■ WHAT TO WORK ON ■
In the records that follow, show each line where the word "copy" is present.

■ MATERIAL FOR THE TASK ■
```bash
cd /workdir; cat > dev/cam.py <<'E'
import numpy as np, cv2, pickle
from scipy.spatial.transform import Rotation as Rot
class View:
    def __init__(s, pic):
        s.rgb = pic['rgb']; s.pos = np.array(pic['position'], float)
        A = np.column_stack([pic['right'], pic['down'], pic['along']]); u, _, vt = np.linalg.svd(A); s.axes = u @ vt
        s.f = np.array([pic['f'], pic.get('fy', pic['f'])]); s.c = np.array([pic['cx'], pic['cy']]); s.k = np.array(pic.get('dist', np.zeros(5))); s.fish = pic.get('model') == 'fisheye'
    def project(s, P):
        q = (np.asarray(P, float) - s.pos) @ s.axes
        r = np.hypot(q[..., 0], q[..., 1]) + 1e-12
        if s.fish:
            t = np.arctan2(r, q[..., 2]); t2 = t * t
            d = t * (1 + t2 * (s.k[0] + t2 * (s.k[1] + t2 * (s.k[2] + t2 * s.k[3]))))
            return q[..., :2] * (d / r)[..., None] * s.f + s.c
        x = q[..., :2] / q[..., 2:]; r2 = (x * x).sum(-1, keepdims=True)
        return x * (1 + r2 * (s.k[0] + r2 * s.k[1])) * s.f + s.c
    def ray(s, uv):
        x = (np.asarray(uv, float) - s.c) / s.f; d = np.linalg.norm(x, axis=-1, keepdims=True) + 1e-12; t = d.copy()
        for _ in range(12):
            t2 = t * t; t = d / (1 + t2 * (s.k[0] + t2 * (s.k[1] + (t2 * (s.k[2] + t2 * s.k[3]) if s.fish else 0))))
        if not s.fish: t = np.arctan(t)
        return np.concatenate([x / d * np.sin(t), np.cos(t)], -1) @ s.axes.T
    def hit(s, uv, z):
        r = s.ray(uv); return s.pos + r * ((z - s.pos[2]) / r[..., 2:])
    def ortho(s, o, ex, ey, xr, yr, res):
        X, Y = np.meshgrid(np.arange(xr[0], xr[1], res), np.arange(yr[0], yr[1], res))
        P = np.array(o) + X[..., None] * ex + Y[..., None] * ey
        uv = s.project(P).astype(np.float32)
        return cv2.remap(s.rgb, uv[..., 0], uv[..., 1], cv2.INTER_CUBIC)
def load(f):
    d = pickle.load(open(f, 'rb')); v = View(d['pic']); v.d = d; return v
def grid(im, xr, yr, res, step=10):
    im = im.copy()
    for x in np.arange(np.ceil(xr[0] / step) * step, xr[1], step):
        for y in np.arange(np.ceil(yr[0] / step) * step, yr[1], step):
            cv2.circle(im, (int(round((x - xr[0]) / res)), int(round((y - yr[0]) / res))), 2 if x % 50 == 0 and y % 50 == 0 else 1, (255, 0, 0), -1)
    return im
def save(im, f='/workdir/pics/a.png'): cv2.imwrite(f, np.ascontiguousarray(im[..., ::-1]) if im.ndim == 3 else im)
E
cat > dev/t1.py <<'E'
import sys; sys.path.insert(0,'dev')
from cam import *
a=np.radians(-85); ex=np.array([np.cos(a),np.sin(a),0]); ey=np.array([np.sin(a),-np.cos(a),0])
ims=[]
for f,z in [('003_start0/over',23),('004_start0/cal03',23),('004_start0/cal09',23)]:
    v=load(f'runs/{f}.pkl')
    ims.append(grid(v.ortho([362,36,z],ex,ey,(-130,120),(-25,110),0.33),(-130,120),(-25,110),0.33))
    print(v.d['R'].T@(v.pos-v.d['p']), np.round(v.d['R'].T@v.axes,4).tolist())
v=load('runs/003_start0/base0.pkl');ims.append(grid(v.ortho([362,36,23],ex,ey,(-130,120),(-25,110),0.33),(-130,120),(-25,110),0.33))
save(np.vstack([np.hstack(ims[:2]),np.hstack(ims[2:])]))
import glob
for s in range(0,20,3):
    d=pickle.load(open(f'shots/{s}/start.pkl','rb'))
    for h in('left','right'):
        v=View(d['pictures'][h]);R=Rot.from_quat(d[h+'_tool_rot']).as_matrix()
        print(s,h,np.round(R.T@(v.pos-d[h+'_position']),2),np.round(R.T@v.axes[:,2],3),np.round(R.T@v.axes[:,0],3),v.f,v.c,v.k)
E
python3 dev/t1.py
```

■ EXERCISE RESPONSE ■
        x = (np.asarray(uv, float) - s.c) / s.f; d = np.linalg.norm(x, axis=-1, keepdims=True) + 1e-12; t = d.copy()
    im = im.copy()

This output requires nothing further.